Моргунов нахмурился.
— Что тебе моя перестройка? Я не на главном направлении. Да и старый уже.
— Ну, со стороны старость ваша незаметна.
— Спасибо на добром слове. Чаю хочешь?
— Нет, спасибо.
— А водки не дам. Я, знаешь, человек законопослушный.
— Спасибо. Я и сам стараюсь, — слукавил Саша.
Директор улыбнулся.
— Стараешься? Ну-ну… Змий-то, он мужчина навязчивый. Да Бог с ним. Ты что ко мне? Если о перестройке писать задумал, я, брат, тебе не помощник. На болезни не жалуюсь, но морально устарел. Факт. Ухожу я, Саша.
Пашков удивился.
— Да что это они? Вечно у нас перегибы.
— А никаких, брат, перегибов. Сам резолюцию положил — освободить по собственному желанию в связи с моральным устарением и по случаю достижения пенсионного возраста.
— Не ожидал.
— Хм… Я и сам не ожидал. А вот присмотрелся к себе в свете новых задач и увидел то, чего раньше в суете не замечал… Некогда было. Крутился. Ты знаешь, сколько Госплан показателей спускал нашему брату?
— Нет.
— Тысяч пятьдесят. Это по стране, конечно. Но и на долю моего гиганта индустрии хватало, чтобы, с одной стороны, мотаться, а с другой — жить спокойно. Понимаешь?
— Не совсем.
— И немудрено. Тут целый университет пройти требуется. Чему я обучился? Крутился как белка в колесе. Изо всех сил. А колесо-то все на месте. Но меня это не касается. Мне сказано — крутись, и все дела. Вынь план и положь. Желательно на процент-два с перевыполнением. Зато больше думать ни о чем не надо. Ты через мой двор заводской ходил? Сколько там метизов, и кучами, и штабелями, видел?
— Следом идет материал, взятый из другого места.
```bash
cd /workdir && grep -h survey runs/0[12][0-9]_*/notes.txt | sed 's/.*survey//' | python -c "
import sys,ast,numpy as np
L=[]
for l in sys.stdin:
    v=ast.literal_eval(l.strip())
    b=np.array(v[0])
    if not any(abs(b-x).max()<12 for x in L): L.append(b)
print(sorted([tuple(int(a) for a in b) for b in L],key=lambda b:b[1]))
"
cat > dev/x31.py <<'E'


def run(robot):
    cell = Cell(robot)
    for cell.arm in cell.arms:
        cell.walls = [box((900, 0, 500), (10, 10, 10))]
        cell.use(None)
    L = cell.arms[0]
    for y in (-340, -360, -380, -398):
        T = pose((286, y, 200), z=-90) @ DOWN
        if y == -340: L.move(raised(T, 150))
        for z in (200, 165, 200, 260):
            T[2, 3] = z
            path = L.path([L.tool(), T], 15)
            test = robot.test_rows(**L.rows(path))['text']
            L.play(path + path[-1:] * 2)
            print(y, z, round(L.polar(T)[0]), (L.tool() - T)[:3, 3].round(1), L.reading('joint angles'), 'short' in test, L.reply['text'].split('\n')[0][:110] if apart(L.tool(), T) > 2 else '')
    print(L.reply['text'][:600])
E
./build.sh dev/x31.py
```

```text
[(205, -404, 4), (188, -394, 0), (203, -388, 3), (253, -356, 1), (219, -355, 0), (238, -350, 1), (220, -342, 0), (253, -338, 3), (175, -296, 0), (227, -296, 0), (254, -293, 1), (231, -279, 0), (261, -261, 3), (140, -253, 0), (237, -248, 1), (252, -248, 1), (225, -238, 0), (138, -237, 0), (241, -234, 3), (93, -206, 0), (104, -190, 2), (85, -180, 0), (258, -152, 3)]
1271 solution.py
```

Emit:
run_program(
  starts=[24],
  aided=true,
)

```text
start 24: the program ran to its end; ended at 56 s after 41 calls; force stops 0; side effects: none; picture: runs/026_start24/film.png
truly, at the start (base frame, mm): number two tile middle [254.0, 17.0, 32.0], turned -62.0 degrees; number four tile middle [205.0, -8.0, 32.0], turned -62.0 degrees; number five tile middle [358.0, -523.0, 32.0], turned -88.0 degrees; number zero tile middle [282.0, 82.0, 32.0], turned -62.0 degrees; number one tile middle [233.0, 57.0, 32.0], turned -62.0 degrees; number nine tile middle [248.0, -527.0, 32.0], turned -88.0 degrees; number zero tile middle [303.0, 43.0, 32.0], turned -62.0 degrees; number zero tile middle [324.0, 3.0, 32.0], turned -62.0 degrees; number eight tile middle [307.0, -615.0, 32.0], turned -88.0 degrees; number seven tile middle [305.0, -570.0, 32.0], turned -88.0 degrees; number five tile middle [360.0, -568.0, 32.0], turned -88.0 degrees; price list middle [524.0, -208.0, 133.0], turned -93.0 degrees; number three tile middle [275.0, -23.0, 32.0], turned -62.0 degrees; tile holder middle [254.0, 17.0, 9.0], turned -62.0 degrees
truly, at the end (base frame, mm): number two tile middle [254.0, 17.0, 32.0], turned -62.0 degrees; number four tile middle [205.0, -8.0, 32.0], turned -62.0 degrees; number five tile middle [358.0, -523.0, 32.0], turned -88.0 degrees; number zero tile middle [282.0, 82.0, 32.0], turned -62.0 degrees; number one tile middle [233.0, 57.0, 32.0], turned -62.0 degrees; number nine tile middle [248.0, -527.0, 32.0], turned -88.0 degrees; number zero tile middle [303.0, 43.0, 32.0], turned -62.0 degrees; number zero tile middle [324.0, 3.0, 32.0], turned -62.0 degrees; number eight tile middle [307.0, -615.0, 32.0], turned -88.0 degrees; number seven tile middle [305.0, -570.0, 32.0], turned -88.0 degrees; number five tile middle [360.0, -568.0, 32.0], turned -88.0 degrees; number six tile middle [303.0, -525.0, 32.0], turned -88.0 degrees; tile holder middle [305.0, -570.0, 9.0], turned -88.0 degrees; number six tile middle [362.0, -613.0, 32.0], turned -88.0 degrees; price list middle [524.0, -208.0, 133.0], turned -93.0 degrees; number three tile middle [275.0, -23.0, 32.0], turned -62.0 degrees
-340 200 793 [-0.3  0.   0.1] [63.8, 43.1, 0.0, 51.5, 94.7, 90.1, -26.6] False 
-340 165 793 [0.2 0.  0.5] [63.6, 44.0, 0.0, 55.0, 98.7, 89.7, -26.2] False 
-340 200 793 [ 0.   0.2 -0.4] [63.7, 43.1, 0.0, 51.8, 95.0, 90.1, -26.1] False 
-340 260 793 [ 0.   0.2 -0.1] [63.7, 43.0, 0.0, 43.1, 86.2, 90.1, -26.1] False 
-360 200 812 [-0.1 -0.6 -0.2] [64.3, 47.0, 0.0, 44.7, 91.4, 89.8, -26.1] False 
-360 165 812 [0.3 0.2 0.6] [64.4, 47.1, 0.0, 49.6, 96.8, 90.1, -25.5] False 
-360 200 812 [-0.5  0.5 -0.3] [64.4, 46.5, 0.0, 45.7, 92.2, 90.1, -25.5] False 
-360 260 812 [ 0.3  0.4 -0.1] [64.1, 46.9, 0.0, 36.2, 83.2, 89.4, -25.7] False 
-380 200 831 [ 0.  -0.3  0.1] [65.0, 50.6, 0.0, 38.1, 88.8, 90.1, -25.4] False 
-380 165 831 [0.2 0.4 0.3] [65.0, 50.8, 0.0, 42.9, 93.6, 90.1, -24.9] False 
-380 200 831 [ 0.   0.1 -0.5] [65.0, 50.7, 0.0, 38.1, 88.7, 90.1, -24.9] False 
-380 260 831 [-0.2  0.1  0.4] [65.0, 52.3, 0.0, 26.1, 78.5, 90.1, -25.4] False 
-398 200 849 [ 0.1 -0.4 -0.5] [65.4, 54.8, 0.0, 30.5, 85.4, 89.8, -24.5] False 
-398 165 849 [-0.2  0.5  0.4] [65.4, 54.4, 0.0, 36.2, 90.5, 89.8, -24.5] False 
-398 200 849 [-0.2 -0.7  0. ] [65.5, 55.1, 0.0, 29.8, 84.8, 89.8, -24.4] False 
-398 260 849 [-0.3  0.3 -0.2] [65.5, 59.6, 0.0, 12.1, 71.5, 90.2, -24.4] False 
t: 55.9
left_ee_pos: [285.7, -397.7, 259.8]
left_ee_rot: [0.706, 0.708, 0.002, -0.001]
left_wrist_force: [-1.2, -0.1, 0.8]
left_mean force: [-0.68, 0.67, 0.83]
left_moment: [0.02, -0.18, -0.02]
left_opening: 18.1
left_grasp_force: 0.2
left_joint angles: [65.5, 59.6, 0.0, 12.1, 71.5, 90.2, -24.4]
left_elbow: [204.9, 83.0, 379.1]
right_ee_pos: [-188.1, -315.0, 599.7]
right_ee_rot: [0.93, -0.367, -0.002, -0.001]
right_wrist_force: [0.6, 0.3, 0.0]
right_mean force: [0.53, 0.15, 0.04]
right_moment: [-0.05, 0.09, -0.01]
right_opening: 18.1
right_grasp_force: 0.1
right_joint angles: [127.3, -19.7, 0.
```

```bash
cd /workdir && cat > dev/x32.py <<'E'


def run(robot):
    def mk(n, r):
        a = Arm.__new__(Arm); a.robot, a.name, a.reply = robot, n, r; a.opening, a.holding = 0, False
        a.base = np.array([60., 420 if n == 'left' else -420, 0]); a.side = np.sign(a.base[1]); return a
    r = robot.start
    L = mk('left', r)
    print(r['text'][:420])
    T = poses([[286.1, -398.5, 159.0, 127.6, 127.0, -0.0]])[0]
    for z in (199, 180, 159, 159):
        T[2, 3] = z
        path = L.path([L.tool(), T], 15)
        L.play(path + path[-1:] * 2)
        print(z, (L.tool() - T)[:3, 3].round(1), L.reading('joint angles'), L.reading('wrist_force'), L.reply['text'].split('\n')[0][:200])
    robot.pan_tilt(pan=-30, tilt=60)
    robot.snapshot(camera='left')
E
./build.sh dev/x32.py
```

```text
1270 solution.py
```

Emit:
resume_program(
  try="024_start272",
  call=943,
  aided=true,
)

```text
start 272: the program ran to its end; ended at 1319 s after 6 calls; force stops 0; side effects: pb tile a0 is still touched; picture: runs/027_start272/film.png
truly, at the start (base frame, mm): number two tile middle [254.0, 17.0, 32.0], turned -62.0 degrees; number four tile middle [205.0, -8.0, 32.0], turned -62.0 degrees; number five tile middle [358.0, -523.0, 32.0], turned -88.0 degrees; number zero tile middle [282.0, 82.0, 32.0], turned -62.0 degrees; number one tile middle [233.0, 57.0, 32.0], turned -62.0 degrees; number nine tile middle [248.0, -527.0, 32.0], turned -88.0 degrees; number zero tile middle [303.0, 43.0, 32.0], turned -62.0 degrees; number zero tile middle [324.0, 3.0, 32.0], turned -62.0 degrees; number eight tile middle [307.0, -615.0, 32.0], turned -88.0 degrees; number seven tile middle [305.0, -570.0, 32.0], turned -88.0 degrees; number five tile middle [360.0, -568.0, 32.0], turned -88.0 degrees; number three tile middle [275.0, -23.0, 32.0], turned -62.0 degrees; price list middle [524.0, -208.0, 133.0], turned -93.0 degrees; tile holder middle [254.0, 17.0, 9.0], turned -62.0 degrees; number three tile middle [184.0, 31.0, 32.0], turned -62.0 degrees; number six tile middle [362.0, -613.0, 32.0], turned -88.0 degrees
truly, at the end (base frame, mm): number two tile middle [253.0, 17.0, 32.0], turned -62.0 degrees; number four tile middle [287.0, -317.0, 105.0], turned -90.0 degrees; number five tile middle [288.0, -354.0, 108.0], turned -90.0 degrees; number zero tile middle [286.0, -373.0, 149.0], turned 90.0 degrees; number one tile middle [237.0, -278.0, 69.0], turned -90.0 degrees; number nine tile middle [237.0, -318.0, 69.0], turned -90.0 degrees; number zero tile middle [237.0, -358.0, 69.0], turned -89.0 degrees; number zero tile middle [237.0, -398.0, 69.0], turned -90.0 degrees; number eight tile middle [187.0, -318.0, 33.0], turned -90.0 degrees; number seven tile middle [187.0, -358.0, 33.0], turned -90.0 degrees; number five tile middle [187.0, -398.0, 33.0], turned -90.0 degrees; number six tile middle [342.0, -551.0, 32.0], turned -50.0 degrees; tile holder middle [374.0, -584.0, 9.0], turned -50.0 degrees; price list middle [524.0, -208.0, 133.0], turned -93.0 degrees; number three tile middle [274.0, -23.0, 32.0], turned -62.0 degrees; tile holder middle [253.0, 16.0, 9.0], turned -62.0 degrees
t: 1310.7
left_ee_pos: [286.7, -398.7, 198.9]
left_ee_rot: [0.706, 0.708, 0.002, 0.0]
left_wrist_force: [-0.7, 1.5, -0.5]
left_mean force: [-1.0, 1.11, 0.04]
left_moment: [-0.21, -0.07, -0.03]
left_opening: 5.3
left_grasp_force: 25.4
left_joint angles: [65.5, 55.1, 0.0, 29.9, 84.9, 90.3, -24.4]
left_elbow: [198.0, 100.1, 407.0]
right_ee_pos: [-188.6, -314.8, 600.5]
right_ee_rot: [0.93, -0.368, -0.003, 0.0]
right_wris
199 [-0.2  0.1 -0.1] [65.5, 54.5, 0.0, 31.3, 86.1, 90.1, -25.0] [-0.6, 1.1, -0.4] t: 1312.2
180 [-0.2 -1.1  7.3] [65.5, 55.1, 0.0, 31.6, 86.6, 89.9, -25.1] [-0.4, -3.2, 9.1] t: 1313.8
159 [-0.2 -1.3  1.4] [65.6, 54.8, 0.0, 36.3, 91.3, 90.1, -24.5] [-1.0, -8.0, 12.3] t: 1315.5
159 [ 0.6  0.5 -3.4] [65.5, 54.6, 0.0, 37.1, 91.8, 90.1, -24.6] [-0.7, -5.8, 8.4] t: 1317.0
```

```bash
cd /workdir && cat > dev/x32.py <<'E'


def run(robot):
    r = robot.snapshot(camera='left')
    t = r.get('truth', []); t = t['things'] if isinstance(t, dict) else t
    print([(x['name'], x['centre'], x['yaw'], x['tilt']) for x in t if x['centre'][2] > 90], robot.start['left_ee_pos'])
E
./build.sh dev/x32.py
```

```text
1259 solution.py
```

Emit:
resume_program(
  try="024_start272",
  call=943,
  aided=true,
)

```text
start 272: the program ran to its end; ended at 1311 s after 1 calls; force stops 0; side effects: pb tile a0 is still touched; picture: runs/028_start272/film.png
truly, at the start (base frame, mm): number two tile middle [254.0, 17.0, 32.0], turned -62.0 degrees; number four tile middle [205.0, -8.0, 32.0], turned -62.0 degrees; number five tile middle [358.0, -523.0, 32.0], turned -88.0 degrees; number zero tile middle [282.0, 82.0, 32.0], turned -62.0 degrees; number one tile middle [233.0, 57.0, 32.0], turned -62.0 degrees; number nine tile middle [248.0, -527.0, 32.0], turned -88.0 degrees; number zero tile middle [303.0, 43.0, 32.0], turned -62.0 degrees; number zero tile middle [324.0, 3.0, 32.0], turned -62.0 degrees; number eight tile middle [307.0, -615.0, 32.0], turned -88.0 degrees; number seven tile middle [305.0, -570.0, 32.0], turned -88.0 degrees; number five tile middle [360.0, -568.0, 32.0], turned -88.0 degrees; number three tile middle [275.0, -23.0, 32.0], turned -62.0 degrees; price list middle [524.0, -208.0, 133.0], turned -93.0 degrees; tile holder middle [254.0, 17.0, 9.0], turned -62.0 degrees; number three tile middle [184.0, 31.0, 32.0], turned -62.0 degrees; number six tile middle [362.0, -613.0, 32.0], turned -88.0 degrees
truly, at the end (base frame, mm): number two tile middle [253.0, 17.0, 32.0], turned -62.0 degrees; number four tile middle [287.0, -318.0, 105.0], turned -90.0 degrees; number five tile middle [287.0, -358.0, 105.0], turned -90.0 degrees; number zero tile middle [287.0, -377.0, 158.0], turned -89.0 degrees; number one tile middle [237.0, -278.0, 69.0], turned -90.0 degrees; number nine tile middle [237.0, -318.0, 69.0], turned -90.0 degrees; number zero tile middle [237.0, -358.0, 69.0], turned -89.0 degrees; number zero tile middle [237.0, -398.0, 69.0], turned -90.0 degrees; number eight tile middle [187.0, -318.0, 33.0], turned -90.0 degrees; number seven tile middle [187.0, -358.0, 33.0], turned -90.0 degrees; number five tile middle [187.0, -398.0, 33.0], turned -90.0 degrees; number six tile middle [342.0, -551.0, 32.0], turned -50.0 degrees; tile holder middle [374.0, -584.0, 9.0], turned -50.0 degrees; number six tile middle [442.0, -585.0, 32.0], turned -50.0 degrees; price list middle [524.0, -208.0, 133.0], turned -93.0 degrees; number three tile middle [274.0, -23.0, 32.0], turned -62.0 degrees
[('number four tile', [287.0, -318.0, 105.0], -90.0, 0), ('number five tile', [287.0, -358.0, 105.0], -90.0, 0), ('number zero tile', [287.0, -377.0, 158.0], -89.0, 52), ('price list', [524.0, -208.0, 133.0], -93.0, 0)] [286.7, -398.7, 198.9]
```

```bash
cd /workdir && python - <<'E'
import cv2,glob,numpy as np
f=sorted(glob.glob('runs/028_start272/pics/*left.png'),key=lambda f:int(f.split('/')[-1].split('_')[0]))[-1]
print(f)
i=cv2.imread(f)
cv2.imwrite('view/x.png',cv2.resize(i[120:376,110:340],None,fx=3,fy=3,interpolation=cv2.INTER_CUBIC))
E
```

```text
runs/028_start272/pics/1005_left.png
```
Конечно, я заинтересованный, чтобы их вывезти, двор освободить. И только. А вот куда их повезут, нужны они кому или нет, это меня уже мало трогает. Так-то вот, дорогой. Мое дело их сделать и от поставщиков для этого все необходимое выбить и получить. Давай, и точка, план горит. И их-то дела меня тоже не больно волнуют. Привыкли мы, Саша, жить по приказу — делай, что тебе сказано. Приказ начальника — закон для подчиненного. По-боевому, по-фронтовому. На фронте приказано взять высоту, вот и берешь, не считаясь с потерями, хотя и не знаешь всего замысла командования. Но там другое знаешь — взял высоту, она твоя, а у противника одной высотой меньше стало; значит, мы вперед идем, а он отходит. А в моих атаках я и предположить не могу, сдвинулись мы с места, если я сто два процента дал, или на месте топчемся, зря металл извели. Может, и не на прогресс я работаю, а на металлолом? Вот как… — Моргунов развел руками.